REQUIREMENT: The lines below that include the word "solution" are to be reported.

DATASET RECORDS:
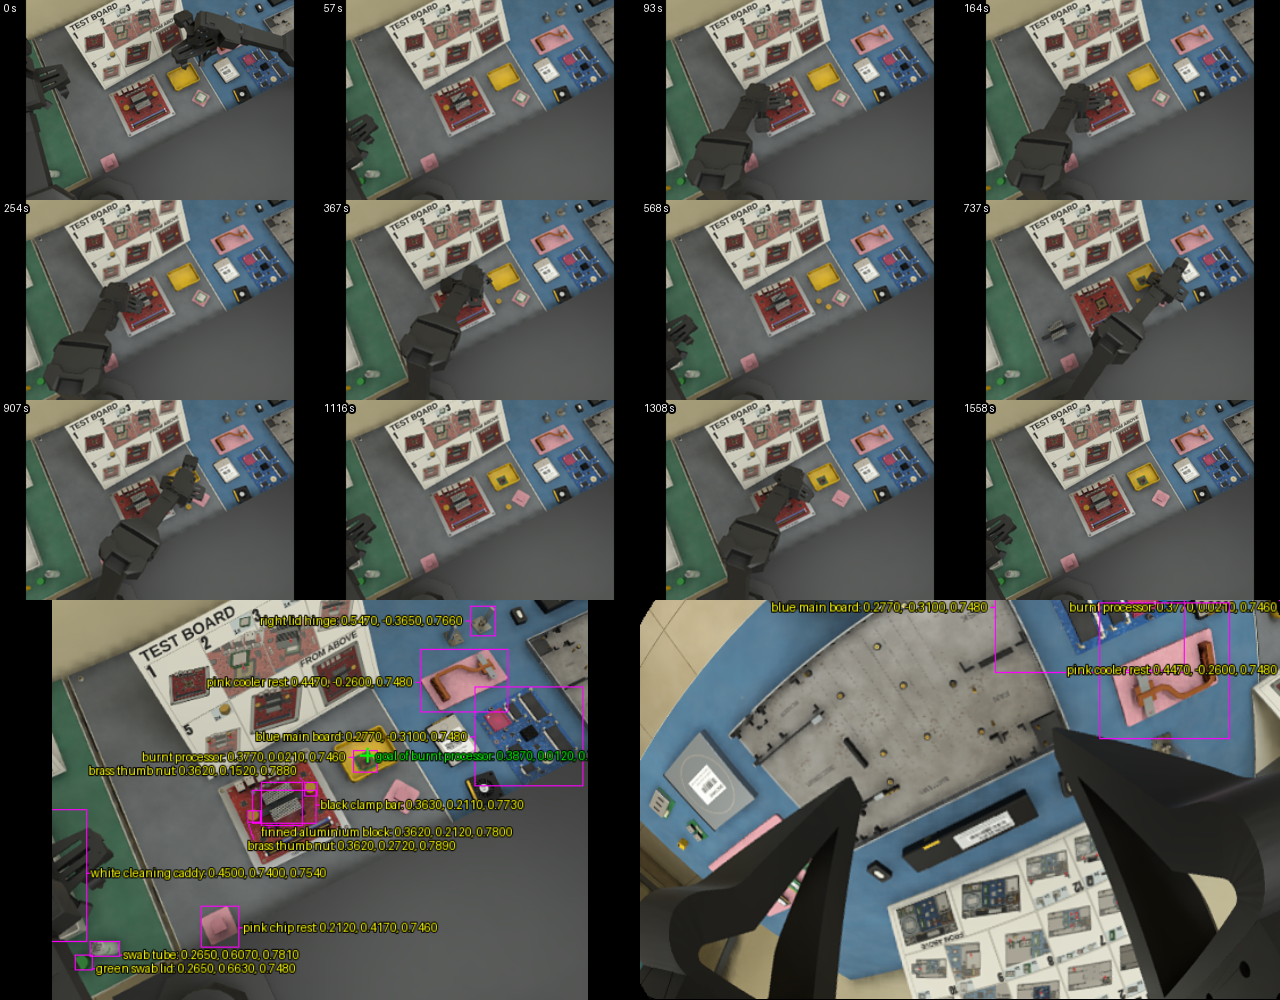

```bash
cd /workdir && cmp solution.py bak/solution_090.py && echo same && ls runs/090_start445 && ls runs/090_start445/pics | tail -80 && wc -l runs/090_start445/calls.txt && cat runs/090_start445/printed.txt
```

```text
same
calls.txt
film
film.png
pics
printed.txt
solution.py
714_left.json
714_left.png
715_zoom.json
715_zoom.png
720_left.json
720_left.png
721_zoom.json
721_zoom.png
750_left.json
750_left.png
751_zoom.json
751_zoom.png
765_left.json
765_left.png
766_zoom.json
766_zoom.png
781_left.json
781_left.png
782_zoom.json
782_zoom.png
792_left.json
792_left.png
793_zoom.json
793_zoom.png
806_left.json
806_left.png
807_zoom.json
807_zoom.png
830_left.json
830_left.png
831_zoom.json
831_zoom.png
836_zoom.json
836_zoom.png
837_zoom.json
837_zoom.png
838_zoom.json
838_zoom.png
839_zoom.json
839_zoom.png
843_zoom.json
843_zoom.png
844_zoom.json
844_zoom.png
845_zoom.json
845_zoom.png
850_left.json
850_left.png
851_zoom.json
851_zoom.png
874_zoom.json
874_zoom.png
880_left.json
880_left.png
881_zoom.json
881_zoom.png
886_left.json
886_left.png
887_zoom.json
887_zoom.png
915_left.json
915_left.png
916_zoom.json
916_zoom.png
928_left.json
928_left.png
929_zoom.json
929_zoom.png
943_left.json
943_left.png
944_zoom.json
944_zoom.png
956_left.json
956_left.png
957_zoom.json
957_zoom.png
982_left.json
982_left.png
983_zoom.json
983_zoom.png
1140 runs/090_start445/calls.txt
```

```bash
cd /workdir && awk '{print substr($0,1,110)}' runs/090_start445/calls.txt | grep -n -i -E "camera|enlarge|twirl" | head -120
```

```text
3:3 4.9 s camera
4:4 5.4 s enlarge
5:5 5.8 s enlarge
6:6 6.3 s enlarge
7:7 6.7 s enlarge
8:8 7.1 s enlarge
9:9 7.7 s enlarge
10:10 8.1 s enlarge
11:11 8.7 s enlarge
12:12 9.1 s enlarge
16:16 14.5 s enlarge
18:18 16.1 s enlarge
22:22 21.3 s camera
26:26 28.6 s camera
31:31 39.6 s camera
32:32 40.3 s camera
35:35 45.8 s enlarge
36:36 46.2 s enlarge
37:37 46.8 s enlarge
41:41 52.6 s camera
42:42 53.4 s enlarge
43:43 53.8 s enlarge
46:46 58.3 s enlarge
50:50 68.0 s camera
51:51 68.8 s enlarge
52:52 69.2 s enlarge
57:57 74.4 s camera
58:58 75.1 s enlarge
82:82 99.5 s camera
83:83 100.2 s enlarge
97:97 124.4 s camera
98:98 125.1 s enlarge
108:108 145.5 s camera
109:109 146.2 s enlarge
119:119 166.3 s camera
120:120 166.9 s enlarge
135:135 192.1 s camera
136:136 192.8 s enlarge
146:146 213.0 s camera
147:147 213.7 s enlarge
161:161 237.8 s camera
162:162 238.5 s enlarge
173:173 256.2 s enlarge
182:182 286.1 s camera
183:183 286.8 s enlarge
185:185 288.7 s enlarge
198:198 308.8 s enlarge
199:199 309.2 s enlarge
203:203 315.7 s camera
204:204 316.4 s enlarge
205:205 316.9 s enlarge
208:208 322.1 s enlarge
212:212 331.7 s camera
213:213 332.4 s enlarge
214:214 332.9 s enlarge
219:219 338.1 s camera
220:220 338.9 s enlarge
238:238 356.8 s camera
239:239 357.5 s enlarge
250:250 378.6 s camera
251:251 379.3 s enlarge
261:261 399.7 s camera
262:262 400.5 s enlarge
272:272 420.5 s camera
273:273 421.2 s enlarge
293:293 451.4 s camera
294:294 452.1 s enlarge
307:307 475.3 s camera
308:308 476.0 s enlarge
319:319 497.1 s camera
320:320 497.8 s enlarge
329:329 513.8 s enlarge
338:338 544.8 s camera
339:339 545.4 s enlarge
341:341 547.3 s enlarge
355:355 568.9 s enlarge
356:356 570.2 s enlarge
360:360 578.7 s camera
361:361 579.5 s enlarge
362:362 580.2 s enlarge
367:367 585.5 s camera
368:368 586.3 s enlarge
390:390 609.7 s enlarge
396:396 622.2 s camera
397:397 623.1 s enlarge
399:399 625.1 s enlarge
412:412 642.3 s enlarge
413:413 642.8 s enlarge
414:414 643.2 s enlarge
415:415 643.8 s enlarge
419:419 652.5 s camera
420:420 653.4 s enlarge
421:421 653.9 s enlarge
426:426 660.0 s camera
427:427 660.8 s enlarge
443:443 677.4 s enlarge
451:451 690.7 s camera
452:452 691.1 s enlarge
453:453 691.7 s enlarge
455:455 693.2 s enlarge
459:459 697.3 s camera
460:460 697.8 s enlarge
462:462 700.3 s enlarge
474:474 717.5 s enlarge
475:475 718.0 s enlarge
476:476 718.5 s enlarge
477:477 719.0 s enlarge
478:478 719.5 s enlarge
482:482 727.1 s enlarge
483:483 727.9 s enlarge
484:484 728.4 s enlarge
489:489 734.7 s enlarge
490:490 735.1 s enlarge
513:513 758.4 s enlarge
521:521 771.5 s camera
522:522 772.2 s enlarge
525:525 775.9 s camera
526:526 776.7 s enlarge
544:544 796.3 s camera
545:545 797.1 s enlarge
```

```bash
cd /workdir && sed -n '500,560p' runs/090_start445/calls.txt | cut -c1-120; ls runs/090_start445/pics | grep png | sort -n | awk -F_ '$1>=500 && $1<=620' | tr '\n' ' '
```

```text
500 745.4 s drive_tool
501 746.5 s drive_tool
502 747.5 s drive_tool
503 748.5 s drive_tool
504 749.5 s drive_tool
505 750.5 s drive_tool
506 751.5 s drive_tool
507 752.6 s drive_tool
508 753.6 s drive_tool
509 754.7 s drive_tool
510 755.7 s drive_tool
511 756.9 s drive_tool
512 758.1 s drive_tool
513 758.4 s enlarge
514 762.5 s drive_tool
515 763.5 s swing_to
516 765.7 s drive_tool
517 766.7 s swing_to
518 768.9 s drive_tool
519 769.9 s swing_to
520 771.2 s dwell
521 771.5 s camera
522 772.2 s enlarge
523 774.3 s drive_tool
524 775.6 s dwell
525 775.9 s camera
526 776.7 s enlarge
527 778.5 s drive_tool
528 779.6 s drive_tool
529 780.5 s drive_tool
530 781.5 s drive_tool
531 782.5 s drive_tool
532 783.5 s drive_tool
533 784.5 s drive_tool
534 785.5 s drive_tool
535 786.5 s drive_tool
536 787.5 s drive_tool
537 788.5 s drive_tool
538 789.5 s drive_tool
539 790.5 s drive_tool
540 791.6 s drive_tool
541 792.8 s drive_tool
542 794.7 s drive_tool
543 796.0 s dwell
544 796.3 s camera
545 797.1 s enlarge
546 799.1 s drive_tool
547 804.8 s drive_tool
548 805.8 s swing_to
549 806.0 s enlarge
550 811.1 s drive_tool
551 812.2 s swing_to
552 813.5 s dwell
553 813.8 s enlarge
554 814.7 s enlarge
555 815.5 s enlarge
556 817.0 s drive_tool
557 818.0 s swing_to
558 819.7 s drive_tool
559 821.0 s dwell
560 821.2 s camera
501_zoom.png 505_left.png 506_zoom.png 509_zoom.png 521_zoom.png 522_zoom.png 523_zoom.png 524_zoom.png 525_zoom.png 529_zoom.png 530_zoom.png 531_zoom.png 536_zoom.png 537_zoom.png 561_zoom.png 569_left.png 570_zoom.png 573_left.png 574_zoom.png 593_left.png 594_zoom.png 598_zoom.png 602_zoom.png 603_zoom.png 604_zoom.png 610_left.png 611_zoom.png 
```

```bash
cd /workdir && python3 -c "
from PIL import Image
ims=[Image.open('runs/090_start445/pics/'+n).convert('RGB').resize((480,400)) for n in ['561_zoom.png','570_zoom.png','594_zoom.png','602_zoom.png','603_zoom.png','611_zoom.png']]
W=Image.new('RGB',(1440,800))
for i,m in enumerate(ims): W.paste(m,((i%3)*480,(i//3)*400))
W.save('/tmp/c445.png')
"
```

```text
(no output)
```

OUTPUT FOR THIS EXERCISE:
cd /workdir && cmp solution.py bak/solution_090.py && echo same && ls runs/090_start445 && ls runs/090_start445/pics | tail -80 && wc -l runs/090_start445/calls.txt && cat runs/090_start445/printed.txt
solution.py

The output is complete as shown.